Colho do noticiário algo de extrema importância para o mercado, no sentido de que o CADE investiga bancos por cartel na manipulação de taxas de câmbio:
“O Conselho Administrativo de Defesa Econômica (Cade) informou nesta quinta-feira, dia 2 de julho de 2015, que o processo administrativo aberto contra uma série de bancos tem o objetivo de investigar suposto cartel na manipulação de taxas de câmbio envolvendo o real e moedas estrangeiras. Também será apurada a manipulação de índices de referência de mercado de câmbio, tais como o do Banco Central do Brasil (PTAX), do WM/Reuters e do Banco Central Europeu.
A abertura da investigação foi formalizada nesta quinta-feira em despacho publicado no Diário Oficial da União, conforme o Broadcast, serviço de notícias em tempo real da Agência Estado, noticiou. As empresas investigadas no processo são Banco Standard de Investimentos, Banco Tokyo-Mitsubishi UFJ, Barclays, Citigroup, Credit Suisse, Deutsche Bank, HSBC, JP Morgan Chase, Merril Lynch, Morgan Stanley, Nomura, Royal Bank of Canada, Royal Bank of Scotland, Standard Chartered e UBS, além de 30 pessoas físicas.
Em nota, o Cade explica que as supostas condutas anticompetitivas envolveram o mercado de câmbio (em inglês “Foreign Exchange market” ou “FX market”) e as instituições financeiras que operam neste mercado.
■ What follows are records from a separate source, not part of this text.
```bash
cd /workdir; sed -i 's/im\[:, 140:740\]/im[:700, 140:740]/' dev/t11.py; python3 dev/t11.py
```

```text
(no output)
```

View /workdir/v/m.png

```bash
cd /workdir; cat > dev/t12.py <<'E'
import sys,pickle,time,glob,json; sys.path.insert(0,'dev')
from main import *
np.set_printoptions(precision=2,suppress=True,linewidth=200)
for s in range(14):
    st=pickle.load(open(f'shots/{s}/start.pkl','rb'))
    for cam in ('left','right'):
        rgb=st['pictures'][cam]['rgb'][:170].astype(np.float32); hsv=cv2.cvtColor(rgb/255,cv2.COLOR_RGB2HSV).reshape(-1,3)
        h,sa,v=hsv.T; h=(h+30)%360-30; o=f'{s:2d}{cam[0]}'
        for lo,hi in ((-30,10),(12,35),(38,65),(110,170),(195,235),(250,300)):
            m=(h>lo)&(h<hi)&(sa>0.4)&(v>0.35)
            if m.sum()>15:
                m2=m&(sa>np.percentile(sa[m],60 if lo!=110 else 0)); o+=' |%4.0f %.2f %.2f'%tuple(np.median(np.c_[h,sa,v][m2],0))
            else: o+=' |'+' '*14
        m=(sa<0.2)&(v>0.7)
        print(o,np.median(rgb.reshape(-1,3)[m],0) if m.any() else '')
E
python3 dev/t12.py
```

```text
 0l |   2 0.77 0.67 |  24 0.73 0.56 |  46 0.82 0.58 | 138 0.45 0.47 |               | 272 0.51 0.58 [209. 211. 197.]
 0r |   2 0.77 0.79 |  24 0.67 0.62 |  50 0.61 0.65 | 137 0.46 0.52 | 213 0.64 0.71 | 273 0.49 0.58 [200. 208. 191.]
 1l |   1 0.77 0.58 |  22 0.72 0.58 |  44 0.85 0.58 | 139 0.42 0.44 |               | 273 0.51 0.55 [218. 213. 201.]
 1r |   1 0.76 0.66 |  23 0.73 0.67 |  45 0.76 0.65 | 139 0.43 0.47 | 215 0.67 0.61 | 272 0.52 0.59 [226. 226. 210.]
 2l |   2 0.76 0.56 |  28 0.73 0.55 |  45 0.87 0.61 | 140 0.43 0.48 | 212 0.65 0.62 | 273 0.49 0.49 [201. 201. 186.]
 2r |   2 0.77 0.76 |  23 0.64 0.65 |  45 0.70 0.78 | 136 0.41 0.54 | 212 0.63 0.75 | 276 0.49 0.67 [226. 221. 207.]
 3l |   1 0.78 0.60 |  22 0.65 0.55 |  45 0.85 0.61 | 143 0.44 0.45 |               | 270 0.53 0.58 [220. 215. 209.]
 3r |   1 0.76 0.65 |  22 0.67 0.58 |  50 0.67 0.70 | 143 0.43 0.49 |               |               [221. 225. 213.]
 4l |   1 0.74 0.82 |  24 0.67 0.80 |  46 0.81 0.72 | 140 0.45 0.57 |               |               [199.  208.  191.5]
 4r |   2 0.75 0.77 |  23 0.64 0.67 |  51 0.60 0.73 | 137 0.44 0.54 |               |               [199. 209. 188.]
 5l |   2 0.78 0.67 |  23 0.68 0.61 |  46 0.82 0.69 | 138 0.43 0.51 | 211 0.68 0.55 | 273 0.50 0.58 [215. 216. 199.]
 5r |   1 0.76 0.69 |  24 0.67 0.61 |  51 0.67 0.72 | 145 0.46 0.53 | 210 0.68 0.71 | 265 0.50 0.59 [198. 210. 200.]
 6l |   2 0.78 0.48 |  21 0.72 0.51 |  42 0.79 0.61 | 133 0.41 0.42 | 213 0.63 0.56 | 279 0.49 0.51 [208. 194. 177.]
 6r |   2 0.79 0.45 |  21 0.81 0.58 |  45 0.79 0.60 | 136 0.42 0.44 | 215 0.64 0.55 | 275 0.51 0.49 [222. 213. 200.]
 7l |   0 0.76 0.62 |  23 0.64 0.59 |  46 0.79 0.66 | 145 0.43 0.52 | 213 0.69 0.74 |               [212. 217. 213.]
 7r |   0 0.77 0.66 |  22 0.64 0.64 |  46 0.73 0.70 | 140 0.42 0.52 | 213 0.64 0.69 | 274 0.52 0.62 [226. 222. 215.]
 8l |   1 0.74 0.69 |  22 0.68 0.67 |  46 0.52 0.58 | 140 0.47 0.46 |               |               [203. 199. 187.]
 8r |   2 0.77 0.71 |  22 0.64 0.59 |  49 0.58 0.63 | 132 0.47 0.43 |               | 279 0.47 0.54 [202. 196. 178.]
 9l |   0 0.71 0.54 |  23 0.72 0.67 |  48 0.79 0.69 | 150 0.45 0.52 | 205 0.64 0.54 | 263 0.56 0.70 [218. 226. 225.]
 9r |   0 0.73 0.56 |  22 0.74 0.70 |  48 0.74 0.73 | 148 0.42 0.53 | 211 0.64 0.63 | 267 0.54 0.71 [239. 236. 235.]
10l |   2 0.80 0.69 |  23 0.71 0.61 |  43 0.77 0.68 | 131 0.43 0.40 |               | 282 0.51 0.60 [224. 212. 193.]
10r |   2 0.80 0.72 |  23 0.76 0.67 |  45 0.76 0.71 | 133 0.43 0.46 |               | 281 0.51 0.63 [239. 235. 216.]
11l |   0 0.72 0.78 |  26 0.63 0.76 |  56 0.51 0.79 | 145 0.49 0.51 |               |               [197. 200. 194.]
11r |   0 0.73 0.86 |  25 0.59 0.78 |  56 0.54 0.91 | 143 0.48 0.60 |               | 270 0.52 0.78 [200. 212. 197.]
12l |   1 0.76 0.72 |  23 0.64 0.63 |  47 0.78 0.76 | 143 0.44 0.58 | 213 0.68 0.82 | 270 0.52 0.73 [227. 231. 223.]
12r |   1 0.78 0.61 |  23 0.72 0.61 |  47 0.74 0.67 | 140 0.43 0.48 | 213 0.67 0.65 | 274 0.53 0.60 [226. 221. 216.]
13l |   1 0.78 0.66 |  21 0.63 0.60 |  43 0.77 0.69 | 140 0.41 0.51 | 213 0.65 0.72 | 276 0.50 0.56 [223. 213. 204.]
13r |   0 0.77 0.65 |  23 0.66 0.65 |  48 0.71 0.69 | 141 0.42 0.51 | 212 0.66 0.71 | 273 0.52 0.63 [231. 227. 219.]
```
Parecer da Superintendência-Geral do Cade aponta que existem fortes indícios de práticas anticompetitivas de fixação de preços e condições comerciais entre as instituições financeiras concorrentes. Segundo as evidências, os acusados teriam feito um cartel para fixar níveis de preços (spread cambial), coordenar compra e venda de moedas e propostas de preços para clientes, além de dificultar e/ou impedir a atuação de outros operadores no mercado de câmbio envolvendo a moeda brasileira.
Essas instituições também teriam se coordenado para influenciar índices de referência dos mercados cambiais, por meio do alinhamento de suas compras e vendas de moeda. Foram encontrados indícios adicionais de práticas anticompetitivas de compartilhamento de informações comercialmente sensíveis sobre o mercado de câmbio, como informações sobre negociações, contratos e preços futuros; ordens de clientes; estratégias e objetivos de negociação; posições confidenciais em operações e ordens específicas; e o montante de operações realizadas (fluxos de entrada e saída).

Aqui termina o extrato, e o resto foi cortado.